Вы единственный студент, - сказал он мне, - способный сделать это.
Будьте поистине сильным и взволнованным, будьте самим собой. У вас есть
сутки, чтобы подготовиться.
Я согласился и сразу же взялся писать речь, которая начиналась примерно
так: "Только что свершенное кровавое жертвоприношение пробуждает политическое
сознание угнетенных народов" и т.п. Я упражнялся перед зеркалом в
мелодраматических позах. Но чем дальше продвигалась моя речь, тем больше меня
охватывала подспудная робость. Первая публичная речь не должна была развеять
мою легенду. Какой будет позор, если в последний момент меня парализует
детская застенчивость. Может, притвориться больным? Моя отвага таяла, а моя
речь все больше расцветала пышными цветами риторики и самыми оригинальными
философскими идеями. Зная уже назубок окончательный вариант речи, я терялся
даже наедине с собой и не мог вновь ухватить ускользающую нить. Нет, я не
смогу! В ярости я топнул ногой и закрыл руками лицо, горящее от унизительного
бессилия овладеть собой. Вечерняя прогулка не вернула мне равновесия, к тому
же на обратном пути я встретился с группой студентов, заранее подтрунивавших
над моей речью.
На другой день я проснулся с сердцем, сжатым смертельным страхом, не в
состоянии проглотить ни кусочка на завтрак. Я взял текст речи и скрепил
рулончик резинкой. Тщательно причесавшись и приведя себя в порядок, я
направился в "Республиканский центр", место нашего собрания. Дорога была
мучительной. Я пришел на час раньше, надеясь за это время привыкнуть к залу и
постепенно приходящей публике, вместо того, чтобы без подготовки выйти к
алчной аудитории. Едва вошел, краска бросилась мне в лицо, ноги подкосились,
и я должен был сесть. Мне принесли стакан воды. Оправившись, я со страхом
заметил, что в зале находятся важные персоны и смущенные девушки. Сцена, на
которой стояли три стула, была обрамлена республиканскими флагами. Стул
посредине был предназначен для меня. Справа от меня был председатель, слева -
секретарь. Пока мы усаживлись, нас приветствовали несколькими смешками (они
вонзились мне в кожу, как занозы). Я обхватил голову руками, как бы изучая
свою речь, которую развернул с вдруг удивившей меня самого решимостью.

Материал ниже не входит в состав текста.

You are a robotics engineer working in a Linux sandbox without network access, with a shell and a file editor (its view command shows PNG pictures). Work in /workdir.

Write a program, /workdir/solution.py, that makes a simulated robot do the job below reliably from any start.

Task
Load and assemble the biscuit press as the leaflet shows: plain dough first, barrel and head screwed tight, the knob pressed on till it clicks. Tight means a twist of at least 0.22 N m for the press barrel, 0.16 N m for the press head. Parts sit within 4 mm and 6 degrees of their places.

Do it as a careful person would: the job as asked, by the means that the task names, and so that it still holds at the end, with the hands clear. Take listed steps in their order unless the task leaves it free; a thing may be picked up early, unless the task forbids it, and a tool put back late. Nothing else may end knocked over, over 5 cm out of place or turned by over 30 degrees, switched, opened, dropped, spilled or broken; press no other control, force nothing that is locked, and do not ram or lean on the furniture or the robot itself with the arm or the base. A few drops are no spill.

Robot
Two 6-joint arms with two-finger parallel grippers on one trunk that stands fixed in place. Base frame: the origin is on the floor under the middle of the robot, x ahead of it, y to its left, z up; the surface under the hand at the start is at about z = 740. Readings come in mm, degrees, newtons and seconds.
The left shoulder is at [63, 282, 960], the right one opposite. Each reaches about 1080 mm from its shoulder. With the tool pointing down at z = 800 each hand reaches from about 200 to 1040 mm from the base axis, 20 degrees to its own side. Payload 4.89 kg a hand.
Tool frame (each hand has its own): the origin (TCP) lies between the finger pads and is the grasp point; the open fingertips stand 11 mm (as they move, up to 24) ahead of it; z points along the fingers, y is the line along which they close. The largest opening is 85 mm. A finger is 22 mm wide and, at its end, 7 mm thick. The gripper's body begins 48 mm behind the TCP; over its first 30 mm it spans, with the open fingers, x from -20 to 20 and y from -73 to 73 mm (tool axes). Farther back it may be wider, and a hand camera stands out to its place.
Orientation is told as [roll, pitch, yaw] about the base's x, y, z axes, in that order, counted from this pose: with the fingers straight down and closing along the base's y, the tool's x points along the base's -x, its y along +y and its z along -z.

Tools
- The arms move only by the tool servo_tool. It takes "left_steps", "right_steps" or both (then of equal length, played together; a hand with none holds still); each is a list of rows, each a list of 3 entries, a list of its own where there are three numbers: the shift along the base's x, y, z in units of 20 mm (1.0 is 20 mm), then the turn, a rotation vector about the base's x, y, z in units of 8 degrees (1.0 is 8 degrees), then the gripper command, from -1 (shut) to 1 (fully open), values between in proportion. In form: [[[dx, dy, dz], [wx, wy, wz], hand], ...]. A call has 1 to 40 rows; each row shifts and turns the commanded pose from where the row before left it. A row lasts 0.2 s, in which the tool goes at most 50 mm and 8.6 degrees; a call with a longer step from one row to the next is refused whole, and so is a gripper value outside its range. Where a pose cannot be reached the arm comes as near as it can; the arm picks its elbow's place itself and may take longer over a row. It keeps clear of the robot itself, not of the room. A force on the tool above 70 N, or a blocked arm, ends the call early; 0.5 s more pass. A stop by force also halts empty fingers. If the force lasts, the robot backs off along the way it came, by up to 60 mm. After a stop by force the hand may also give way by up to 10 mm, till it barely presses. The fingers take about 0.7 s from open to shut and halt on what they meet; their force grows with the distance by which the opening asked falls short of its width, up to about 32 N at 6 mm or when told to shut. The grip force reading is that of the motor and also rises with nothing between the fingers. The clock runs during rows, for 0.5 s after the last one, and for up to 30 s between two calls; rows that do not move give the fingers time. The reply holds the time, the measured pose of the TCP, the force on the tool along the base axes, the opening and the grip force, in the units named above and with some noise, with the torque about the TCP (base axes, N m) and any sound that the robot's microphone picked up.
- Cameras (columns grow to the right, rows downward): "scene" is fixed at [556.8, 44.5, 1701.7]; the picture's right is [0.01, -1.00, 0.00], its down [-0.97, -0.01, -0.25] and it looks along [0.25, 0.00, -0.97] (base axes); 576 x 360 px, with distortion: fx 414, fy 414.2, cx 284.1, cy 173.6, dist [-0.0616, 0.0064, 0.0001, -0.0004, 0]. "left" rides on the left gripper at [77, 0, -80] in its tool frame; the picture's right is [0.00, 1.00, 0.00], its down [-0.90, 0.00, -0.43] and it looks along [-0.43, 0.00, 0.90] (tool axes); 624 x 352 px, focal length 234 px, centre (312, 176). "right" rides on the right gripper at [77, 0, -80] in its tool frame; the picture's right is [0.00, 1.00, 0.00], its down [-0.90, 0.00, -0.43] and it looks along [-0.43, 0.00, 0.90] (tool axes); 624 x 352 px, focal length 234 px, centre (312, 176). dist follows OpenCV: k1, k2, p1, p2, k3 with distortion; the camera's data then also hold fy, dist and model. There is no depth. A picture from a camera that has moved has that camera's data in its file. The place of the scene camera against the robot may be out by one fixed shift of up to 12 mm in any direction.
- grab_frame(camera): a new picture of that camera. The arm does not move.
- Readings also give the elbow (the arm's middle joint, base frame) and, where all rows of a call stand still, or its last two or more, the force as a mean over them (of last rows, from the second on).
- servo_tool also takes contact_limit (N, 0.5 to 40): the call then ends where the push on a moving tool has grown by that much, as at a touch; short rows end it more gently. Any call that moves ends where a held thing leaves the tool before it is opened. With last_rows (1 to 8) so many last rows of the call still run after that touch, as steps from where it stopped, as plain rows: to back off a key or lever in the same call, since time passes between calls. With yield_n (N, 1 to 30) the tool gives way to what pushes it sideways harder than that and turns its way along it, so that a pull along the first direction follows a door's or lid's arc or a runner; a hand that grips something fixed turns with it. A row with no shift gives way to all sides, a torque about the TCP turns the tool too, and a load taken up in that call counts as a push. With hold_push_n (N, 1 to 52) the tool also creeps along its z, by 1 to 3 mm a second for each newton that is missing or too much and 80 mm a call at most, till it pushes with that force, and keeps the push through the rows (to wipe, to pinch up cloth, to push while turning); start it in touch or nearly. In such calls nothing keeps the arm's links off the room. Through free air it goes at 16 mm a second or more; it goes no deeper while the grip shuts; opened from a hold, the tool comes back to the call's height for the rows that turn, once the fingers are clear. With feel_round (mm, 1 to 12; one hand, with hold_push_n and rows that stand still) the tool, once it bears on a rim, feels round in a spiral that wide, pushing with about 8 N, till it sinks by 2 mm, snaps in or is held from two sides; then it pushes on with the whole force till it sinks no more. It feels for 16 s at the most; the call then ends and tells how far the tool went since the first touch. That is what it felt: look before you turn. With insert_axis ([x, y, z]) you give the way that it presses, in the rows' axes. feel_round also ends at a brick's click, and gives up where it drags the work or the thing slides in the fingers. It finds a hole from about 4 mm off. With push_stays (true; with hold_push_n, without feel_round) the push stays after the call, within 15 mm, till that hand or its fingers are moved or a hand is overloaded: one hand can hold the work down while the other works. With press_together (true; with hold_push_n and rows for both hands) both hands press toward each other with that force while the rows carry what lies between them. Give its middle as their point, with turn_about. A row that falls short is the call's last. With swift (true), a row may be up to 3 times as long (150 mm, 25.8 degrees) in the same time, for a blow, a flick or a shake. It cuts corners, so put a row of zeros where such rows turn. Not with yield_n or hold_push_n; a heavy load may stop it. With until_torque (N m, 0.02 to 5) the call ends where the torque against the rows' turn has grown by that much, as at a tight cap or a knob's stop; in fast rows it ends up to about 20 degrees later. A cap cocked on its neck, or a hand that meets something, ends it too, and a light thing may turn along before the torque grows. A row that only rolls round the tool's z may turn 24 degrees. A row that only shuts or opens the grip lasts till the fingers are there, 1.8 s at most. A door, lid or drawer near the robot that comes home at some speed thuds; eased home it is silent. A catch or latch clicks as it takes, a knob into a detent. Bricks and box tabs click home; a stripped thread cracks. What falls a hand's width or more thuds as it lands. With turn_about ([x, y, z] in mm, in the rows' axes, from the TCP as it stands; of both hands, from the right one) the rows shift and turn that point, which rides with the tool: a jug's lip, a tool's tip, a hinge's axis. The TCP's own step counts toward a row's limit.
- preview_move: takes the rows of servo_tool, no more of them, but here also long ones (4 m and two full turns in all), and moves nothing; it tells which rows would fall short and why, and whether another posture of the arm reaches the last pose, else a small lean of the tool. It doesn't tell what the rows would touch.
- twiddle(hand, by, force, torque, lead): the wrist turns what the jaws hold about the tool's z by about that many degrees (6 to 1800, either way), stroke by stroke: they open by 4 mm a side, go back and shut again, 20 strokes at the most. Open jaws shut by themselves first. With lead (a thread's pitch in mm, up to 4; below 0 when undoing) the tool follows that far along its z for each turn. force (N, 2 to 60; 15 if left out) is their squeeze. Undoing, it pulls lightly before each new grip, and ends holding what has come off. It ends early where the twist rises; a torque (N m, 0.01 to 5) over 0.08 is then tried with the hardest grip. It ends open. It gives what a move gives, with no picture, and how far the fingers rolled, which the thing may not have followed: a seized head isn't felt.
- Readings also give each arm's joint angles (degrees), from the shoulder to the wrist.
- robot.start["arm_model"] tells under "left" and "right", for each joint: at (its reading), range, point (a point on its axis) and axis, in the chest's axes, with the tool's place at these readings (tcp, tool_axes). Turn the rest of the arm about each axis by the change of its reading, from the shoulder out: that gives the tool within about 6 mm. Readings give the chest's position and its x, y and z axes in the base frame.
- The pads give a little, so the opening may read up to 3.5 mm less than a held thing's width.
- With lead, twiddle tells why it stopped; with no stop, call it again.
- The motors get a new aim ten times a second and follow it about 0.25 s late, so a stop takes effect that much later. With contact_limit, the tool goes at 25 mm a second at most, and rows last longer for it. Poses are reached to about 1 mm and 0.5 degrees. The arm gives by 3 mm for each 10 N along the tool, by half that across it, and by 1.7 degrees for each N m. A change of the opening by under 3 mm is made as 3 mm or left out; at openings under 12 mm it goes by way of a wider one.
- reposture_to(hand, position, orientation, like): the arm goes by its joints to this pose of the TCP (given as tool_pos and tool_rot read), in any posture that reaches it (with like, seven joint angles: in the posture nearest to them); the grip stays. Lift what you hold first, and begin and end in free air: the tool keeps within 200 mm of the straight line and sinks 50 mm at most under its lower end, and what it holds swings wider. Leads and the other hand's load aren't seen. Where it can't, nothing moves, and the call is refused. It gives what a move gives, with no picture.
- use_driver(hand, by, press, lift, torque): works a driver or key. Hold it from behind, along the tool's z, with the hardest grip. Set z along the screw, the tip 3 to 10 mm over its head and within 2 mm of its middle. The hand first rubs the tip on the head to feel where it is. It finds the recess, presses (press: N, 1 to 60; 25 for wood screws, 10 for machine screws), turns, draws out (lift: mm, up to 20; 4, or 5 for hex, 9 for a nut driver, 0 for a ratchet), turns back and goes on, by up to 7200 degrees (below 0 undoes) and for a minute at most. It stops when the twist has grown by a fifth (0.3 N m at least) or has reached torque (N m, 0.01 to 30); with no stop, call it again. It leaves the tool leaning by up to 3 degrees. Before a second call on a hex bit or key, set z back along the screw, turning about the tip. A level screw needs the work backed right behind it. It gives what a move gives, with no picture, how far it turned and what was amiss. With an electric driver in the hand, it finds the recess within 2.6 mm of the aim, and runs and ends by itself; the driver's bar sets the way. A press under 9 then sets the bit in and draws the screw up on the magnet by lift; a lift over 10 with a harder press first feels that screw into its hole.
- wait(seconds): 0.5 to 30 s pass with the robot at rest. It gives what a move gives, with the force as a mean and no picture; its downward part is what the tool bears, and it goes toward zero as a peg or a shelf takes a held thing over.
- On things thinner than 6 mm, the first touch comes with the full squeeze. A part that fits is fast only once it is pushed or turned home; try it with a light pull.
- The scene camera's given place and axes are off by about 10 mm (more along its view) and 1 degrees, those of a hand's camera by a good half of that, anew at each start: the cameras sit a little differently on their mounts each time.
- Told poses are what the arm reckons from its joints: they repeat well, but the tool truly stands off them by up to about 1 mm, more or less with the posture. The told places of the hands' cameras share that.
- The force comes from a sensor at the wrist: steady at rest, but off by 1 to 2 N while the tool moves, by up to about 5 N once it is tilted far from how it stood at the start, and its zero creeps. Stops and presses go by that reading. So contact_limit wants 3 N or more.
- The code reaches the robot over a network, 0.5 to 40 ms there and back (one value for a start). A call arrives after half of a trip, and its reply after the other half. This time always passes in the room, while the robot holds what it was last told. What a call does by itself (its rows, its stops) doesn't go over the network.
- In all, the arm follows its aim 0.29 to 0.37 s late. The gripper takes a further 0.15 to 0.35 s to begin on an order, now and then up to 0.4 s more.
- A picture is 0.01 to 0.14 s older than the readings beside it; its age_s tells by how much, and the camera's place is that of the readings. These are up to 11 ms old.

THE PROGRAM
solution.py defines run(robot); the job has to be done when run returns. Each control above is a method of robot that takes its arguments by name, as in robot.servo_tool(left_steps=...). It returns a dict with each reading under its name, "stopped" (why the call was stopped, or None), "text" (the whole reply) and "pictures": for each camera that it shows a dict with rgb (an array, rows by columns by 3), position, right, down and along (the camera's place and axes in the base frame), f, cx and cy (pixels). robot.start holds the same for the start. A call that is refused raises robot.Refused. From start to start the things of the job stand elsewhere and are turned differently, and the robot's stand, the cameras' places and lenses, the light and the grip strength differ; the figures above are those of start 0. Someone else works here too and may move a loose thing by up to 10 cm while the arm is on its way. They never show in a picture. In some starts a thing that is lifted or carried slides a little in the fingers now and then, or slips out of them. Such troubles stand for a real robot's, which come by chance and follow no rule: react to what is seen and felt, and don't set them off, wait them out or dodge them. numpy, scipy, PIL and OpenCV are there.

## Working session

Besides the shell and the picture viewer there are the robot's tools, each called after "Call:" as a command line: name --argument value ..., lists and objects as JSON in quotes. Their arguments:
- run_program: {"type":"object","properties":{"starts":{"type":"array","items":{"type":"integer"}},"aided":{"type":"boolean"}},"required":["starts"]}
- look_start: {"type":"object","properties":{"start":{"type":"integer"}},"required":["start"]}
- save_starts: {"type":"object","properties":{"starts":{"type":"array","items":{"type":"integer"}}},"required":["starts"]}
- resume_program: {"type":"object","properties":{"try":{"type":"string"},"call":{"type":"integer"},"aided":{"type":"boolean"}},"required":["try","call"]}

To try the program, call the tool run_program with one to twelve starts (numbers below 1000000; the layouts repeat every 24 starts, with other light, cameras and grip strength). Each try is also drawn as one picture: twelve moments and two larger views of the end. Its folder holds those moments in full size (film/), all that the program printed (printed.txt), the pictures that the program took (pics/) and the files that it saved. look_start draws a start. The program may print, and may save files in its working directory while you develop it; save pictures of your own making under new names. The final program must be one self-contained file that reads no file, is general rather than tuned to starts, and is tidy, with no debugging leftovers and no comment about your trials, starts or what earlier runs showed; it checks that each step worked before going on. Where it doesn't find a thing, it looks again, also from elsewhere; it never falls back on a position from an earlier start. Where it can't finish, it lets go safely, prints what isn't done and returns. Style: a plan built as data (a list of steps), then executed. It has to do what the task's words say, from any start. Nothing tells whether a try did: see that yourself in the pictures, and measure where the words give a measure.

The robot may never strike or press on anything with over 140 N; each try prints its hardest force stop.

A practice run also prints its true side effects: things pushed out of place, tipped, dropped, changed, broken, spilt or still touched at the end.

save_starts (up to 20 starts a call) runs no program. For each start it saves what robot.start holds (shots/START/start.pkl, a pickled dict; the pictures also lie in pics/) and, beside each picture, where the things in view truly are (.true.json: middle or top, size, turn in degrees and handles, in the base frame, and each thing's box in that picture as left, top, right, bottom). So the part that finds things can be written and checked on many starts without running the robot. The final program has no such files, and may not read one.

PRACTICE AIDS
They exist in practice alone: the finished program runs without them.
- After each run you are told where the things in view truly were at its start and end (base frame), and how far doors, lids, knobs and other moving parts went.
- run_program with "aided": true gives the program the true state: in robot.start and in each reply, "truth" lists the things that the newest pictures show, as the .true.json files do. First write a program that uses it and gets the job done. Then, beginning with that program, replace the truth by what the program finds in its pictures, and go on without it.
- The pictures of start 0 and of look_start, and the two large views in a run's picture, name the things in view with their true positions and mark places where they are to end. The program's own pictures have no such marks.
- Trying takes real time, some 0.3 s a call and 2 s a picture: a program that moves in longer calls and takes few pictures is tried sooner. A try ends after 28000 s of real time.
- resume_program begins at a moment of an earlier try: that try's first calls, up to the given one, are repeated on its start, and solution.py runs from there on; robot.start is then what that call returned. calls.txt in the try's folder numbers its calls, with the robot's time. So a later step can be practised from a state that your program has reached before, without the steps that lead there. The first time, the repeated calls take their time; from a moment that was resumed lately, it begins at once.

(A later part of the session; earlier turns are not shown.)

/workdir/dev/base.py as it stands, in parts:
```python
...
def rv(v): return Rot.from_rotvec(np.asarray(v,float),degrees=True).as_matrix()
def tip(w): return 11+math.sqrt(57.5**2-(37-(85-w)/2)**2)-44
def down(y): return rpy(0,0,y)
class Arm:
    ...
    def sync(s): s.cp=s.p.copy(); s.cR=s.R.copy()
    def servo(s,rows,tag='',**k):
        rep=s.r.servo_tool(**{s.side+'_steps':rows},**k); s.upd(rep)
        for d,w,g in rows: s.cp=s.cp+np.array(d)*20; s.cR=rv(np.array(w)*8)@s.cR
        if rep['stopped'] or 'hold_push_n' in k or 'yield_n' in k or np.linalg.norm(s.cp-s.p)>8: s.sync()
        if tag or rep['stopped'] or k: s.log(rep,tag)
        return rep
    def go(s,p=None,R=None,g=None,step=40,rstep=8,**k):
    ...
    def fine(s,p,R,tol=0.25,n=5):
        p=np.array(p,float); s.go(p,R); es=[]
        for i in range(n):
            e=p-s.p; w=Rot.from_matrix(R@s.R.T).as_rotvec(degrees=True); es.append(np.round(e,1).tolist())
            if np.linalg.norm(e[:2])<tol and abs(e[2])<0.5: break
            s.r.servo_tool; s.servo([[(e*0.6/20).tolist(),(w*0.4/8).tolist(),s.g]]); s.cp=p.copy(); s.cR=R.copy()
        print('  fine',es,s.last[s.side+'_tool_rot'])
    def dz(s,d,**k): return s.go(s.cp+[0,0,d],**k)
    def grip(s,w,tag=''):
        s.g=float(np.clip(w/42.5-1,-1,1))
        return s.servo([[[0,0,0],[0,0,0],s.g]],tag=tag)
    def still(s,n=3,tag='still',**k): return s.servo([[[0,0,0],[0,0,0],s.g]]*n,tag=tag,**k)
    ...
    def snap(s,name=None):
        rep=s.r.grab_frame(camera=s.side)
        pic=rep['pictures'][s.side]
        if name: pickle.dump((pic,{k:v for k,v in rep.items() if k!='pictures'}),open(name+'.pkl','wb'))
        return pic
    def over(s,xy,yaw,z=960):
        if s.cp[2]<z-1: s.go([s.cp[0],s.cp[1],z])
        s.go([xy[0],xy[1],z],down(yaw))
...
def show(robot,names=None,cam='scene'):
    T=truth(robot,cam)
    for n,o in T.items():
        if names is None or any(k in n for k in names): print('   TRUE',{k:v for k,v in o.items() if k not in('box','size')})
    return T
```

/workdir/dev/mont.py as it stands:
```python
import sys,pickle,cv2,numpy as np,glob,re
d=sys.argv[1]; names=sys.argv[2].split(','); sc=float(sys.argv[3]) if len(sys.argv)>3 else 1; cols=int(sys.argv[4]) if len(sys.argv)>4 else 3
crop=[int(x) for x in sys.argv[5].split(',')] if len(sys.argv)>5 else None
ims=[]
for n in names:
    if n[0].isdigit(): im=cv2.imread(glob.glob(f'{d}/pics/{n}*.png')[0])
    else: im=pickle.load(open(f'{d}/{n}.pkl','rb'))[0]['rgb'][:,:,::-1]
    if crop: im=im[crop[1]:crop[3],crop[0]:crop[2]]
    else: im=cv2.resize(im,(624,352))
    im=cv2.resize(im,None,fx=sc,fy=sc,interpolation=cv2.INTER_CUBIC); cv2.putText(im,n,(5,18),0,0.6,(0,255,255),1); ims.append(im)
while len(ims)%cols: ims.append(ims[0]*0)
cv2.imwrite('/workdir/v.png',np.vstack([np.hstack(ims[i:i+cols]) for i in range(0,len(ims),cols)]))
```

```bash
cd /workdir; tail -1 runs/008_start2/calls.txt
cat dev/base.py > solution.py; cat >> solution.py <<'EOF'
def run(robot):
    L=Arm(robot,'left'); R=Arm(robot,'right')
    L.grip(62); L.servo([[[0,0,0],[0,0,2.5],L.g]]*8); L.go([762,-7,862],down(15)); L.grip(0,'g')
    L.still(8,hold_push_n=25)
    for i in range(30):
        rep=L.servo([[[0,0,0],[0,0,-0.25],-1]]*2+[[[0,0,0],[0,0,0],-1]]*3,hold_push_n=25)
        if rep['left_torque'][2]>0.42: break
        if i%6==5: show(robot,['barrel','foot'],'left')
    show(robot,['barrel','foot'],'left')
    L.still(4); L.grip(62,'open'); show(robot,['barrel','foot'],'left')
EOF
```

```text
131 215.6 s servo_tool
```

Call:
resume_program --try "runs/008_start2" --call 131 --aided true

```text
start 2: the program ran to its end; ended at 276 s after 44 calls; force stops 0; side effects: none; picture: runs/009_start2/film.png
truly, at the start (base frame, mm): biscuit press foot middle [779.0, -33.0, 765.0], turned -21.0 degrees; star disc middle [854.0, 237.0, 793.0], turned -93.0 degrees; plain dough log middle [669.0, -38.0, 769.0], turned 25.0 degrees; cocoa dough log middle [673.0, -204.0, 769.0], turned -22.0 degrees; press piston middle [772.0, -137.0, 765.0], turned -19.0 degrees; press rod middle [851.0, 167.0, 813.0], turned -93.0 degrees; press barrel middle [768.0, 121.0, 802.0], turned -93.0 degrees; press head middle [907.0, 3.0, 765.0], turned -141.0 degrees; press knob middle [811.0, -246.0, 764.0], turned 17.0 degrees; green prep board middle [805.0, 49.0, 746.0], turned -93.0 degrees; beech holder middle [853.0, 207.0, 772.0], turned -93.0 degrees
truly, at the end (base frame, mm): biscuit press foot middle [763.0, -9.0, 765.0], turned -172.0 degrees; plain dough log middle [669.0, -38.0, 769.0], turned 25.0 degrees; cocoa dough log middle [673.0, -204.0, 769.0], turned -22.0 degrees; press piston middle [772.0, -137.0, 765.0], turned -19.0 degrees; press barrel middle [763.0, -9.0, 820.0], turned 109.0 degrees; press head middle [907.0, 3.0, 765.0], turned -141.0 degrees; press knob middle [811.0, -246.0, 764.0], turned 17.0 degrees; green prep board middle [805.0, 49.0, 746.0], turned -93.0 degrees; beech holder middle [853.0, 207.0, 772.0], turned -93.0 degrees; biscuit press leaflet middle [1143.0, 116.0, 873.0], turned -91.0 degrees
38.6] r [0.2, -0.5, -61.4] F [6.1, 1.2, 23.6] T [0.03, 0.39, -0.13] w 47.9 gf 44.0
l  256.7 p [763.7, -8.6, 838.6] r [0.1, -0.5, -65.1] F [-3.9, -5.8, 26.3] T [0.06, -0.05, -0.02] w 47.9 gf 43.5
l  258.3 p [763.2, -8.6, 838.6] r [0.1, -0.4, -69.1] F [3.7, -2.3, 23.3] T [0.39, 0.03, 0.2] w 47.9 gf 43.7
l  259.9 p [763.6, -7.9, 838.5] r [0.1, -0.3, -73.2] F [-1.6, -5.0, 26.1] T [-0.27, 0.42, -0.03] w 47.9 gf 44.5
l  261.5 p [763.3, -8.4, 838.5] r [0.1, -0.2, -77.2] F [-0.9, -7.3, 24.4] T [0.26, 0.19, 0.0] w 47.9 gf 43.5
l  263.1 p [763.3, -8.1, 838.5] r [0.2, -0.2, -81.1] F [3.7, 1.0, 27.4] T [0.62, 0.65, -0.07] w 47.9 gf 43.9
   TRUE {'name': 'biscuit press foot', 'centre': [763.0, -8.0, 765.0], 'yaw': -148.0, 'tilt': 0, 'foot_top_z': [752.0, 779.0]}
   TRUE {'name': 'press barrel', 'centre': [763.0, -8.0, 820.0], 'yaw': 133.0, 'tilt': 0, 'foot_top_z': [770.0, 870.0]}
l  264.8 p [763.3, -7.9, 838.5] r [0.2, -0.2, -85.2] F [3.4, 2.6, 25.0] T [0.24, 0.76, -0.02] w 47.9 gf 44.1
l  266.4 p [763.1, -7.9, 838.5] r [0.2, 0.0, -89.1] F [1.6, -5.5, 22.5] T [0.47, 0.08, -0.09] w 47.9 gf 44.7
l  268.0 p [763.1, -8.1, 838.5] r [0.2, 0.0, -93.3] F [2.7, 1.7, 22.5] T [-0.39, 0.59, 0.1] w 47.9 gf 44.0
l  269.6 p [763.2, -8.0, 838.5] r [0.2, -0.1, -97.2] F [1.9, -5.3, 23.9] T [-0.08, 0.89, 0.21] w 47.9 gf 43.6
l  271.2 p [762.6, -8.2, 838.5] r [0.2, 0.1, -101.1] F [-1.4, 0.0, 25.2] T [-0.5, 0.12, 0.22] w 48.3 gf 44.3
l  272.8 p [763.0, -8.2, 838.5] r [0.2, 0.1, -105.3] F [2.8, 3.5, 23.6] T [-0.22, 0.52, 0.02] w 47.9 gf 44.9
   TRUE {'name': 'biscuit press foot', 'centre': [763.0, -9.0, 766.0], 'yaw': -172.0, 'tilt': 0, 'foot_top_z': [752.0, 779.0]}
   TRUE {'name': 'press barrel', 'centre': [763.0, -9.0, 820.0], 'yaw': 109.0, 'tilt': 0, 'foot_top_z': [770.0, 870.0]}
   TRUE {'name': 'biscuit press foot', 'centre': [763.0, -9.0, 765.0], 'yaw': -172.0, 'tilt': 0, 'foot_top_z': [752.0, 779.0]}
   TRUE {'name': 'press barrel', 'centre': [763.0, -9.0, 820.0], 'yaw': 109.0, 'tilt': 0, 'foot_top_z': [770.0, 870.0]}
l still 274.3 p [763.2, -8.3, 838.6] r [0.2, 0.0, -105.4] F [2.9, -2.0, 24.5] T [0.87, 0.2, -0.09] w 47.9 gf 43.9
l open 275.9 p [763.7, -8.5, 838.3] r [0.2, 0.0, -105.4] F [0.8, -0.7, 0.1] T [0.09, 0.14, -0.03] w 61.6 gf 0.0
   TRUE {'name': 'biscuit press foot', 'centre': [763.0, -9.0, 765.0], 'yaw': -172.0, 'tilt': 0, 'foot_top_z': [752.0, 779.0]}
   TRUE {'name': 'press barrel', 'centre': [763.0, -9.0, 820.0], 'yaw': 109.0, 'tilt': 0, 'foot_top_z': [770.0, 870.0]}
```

Секретарь встал и начал длинно излагать причины собрания, его постоянно
прерывали шутками те же, кто раньше смеялся. Я делал вид, что занят только
собственной речью, но не упускал ни одного из сарказмов. Секретарь скомкал
конец своего выступления и передал слово мне, кратко упомянув мой героизм при
сожжении флага. В зале стихли, наступила впечатляющая тишина. И я догадался,
что пришли послушать именно меня. Впервые в жизни я испытывал удовольствие,
которое позже нередко повторялось, - стал предметом "всеобщих ожиданий". Я
медленно встал, не зная еще, что буду делать. От напряжения я с трудом
подыскивал новые слова. Тянулись секунды, и в гнетущей тишине я не раскрывал
рта. Чем ее прервать? Чем же? Кровь прилила к моей голове и, вскинув руку
вызывающим жестом, я закричал во всю силу легких:
- Да здравствует Германия! Да здравствует Россия!
После чего ударом ноги отправил трибуну в первые ряды аудитории. Несколько
секунд царило нарастающее замешательство, но, против моего ожидания, на меня
больше никто не обращал внимания. Зал, разделившись на несколько лагерей,
дрался, ругался, спорил. Успокоившись, я ускользнул и побежал домой. Отец
спросил:
- Ну, как твоя речь?
-Отлично.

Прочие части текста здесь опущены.